Les Maîtres – car ainsi les désignent les initiés – s’enveloppent dans un mystère impénétrable ; ils restent invisibles derrière l’épais rideau qui nous sépare de l’au-delà […] Sachons écouter la voix des Maîtres car ils ne demandent qu’à nous instruire dans le silence et dans le recueillement […] Les véritables Maîtres ne sont plus des ouvriers qui travaillent des blocs et les ajustent à la place requise dans le grand édifice : ils ne travaillent plus que sur la planche à tracer, c’est-à-dire intellectuellement, en concevant ce qui doit se construire. Ce sont les intelligences constructives du monde, puissances effectives pour les Initiés, qui entrent en rapport avec les Supérieurs Inconnus de la tradition [57].

Une Apocalypse philosophique et hermétique publiée en 1790 traite, entre autres choses, « de la transmutation des métaux et de la communication de l’homme avec des êtres supérieurs et intermédiaires entre lui et le Grand Architecte [58] ». On ne saurait être plus clair.

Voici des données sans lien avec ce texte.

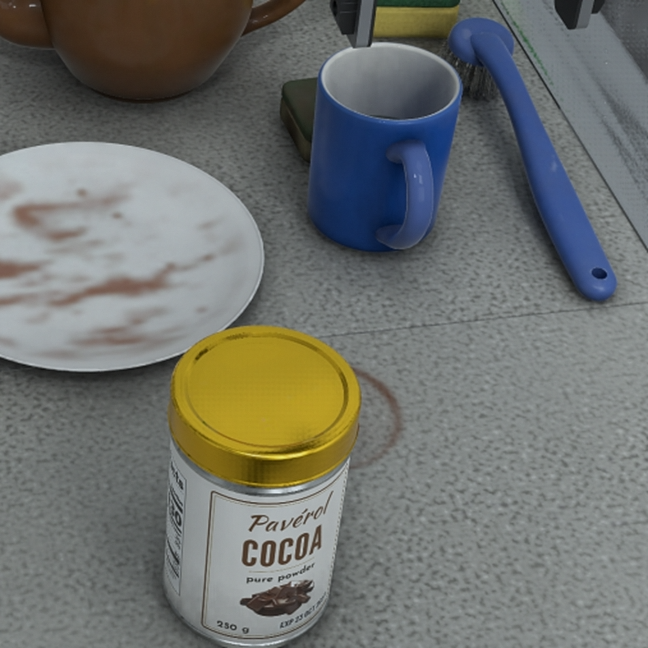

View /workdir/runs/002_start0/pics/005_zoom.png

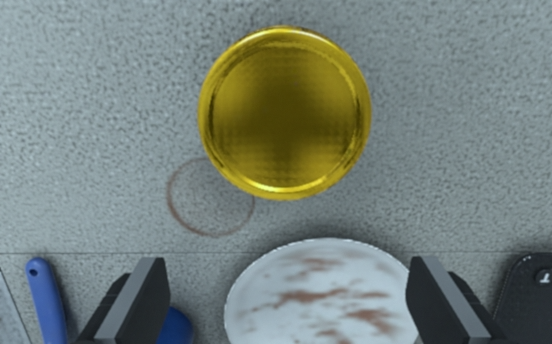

Ces maîtres invisibles mettent en place depuis des siècle une société d’apparence démocratique et socialiste, en réalité de plus en plus tyrannique.

Il resterait à parler du rôle joué par les successeurs de ceux que Notre-Seigneur Jésus-Christ a fustigé en disant qu’ils avaient pour père le démon (Jn 8, 44), mais nous ne pouvons le faire dans le cadre de cette étude.

La cause matérielle et la « note » « corrompue »

Du côté de la cause matérielle, les membres actifs de cette Contre-Église sont les militants du mondialisme organisés en diverses associations et cercles : la commission Trilatérale, le Bildberger group, l’ordre du B’nai Brith, etc [59]. Toutefois le mondialisme est un mouvement élitiste et la plupart des « membres » de la Contre-Église ne sont que des instruments passifs, formatés par le système éducatif visant à détruire l’intelligence, la volonté et toute attache avec la chrétienté. D’où la dénomination de la « note » correspondante à la cause matérielle : l’humanité corrompue.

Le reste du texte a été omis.